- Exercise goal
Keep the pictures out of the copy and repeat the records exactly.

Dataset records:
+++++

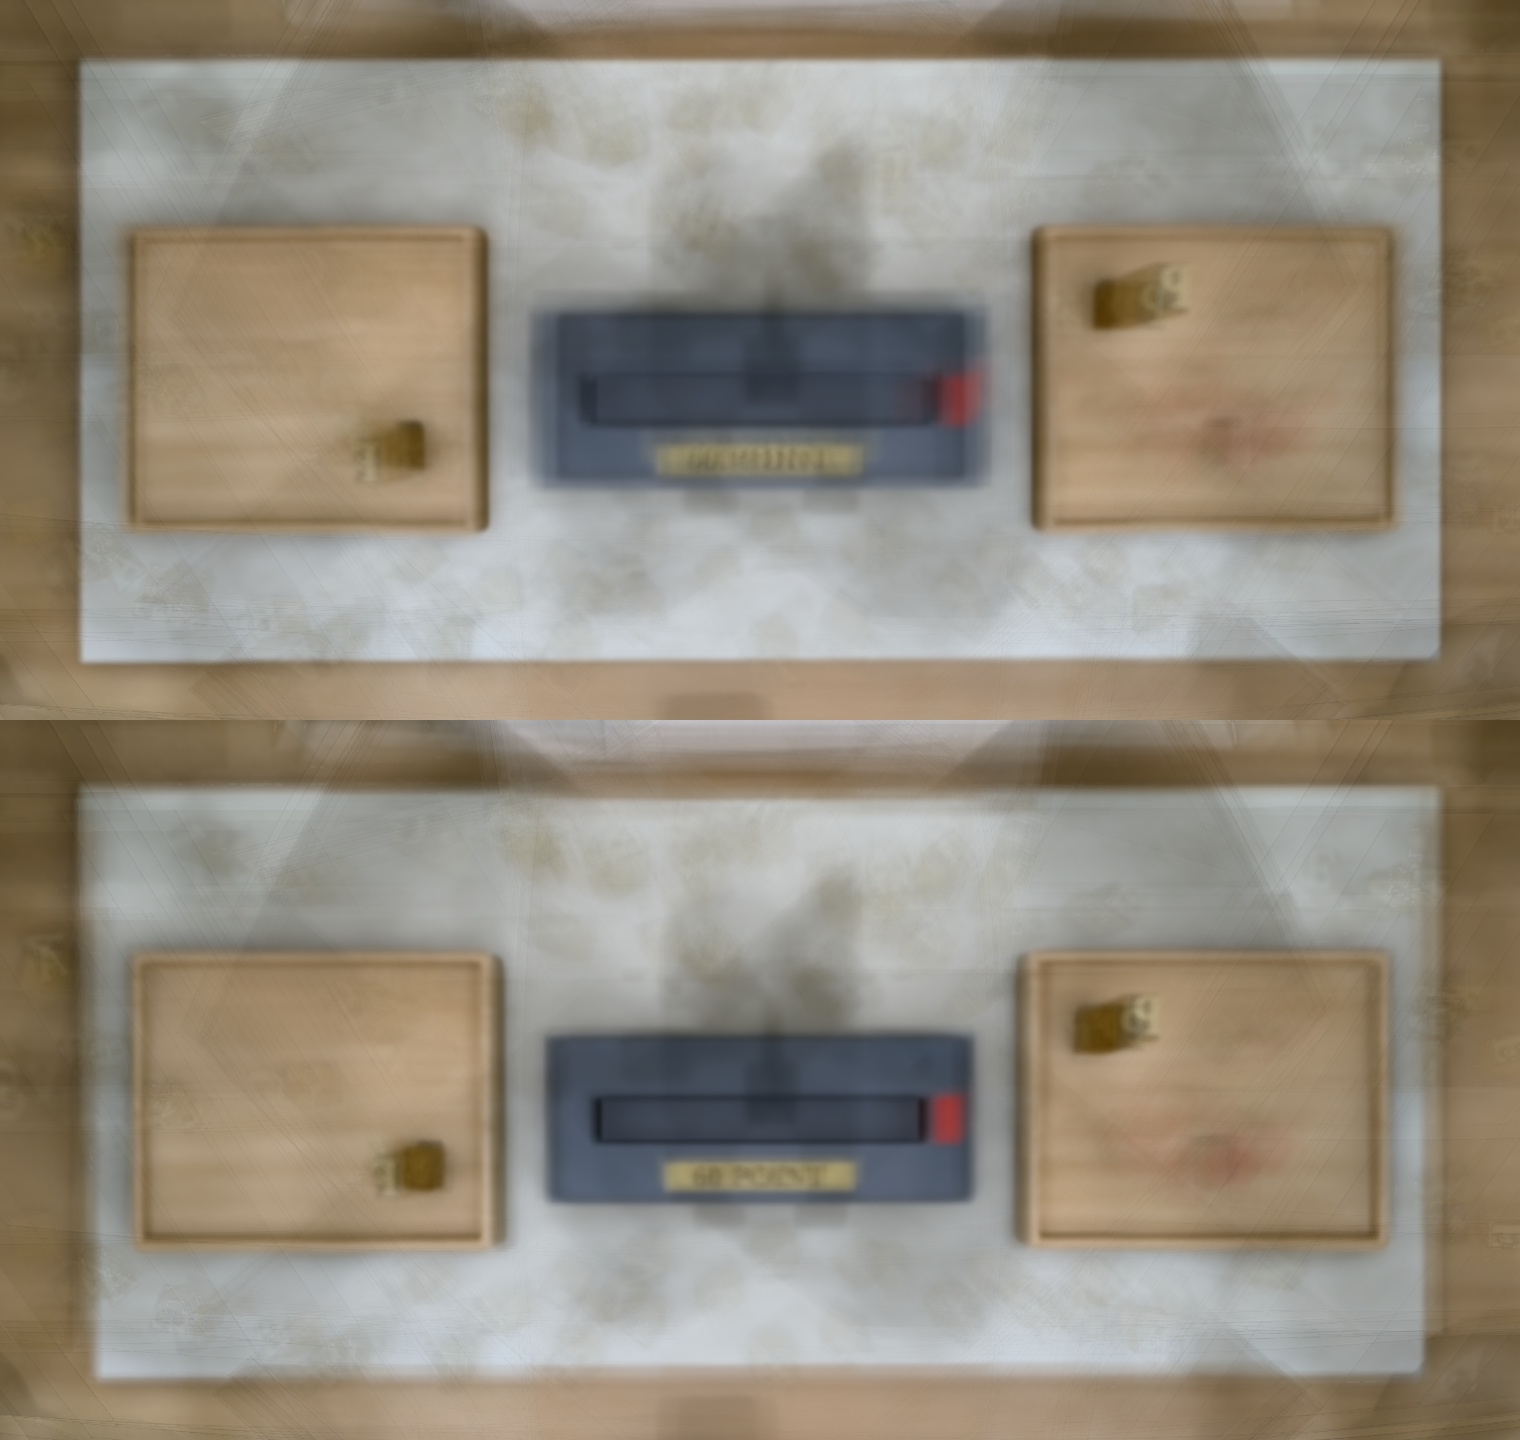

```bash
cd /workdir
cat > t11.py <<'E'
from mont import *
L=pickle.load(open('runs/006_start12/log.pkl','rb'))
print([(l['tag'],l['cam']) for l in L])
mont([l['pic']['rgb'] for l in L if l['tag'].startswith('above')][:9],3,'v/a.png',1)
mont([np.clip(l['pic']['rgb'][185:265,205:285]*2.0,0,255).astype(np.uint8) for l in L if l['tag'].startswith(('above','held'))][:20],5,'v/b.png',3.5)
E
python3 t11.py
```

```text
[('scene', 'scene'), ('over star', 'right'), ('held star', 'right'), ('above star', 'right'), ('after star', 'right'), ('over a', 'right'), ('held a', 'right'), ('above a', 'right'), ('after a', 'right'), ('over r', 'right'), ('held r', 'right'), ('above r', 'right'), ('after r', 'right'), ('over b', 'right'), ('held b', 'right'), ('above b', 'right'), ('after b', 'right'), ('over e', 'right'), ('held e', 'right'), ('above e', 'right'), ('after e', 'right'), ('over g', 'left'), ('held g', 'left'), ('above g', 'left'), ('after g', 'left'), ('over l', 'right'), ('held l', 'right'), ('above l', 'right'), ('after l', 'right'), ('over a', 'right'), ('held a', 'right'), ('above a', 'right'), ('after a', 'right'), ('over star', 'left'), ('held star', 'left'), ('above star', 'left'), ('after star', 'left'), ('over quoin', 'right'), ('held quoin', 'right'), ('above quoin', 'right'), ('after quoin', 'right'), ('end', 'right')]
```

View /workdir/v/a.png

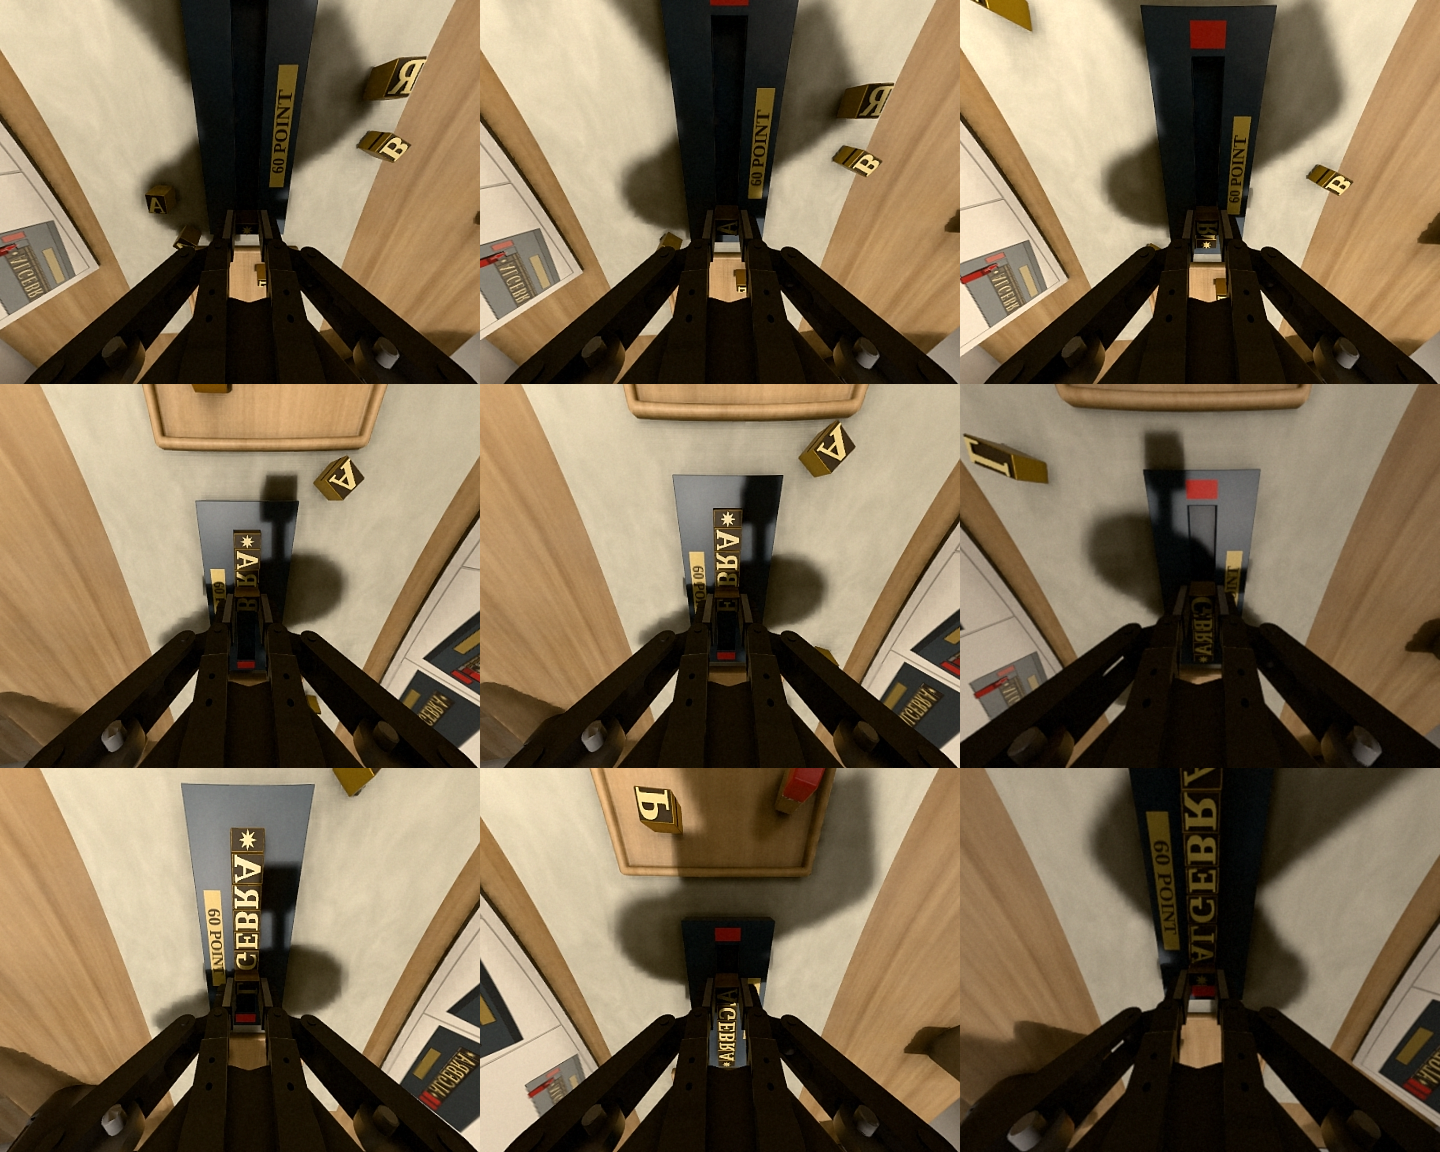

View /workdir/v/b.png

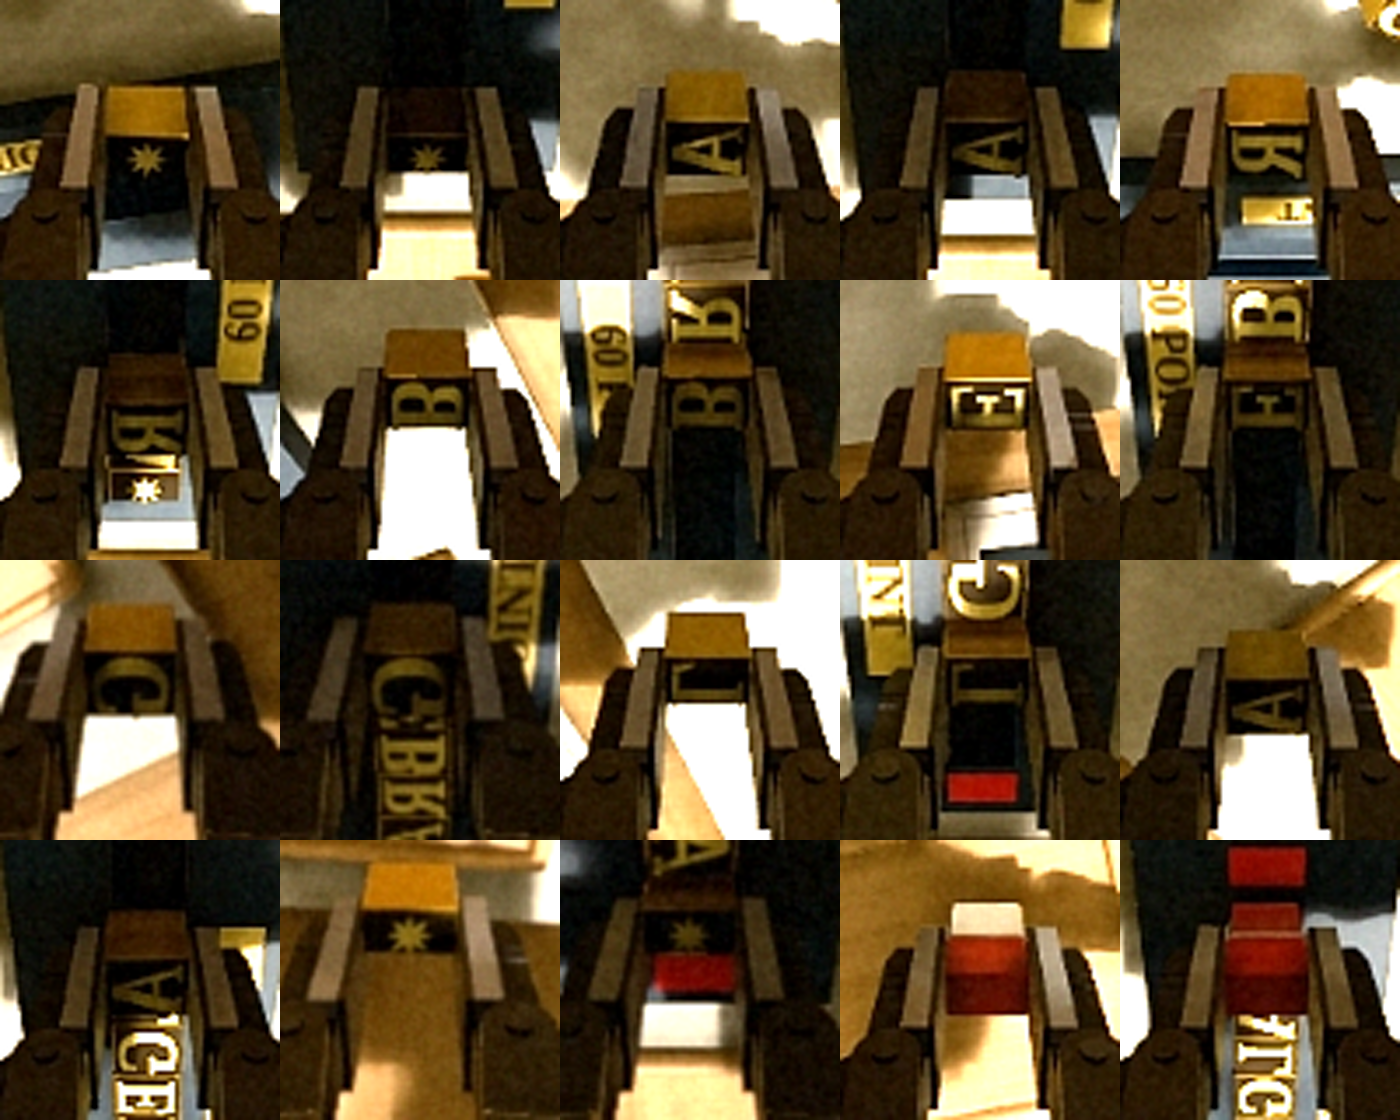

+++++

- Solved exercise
```bash
cd /workdir
cat > t11.py <<'E'
from mont import *
L=pickle.load(open('runs/006_start12/log.pkl','rb'))
print([(l['tag'],l['cam']) for l in L])
mont([l['pic']['rgb'] for l in L if l['tag'].startswith('above')][:9],3,'v/a.png',1)
mont([np.clip(l['pic']['rgb'][185:265,205:285]*2.0,0,255).astype(np.uint8) for l in L if l['tag'].startswith(('above','held'))][:20],5,'v/b.png',3.5)
E
python3 t11.py
```

```text
[('scene', 'scene'), ('over star', 'right'), ('held star', 'right'), ('above star', 'right'), ('after star', 'right'), ('over a', 'right'), ('held a', 'right'), ('above a', 'right'), ('after a', 'right'), ('over r', 'right'), ('held r', 'right'), ('above r', 'right'), ('after r', 'right'), ('over b', 'right'), ('held b', 'right'), ('above b', 'right'), ('after b', 'right'), ('over e', 'right'), ('held e', 'right'), ('above e', 'right'), ('after e', 'right'), ('over g', 'left'), ('held g', 'left'), ('above g', 'left'), ('after g', 'left'), ('over l', 'right'), ('held l', 'right'), ('above l', 'right'), ('after l', 'right'), ('over a', 'right'), ('held a', 'right'), ('above a', 'right'), ('after a', 'right'), ('over star', 'left'), ('held star', 'left'), ('above star', 'left'), ('after star', 'left'), ('over quoin', 'right'), ('held quoin', 'right'), ('above quoin', 'right'), ('after quoin', 'right'), ('end', 'right')]
```

View /workdir/v/a.png


View /workdir/v/b.png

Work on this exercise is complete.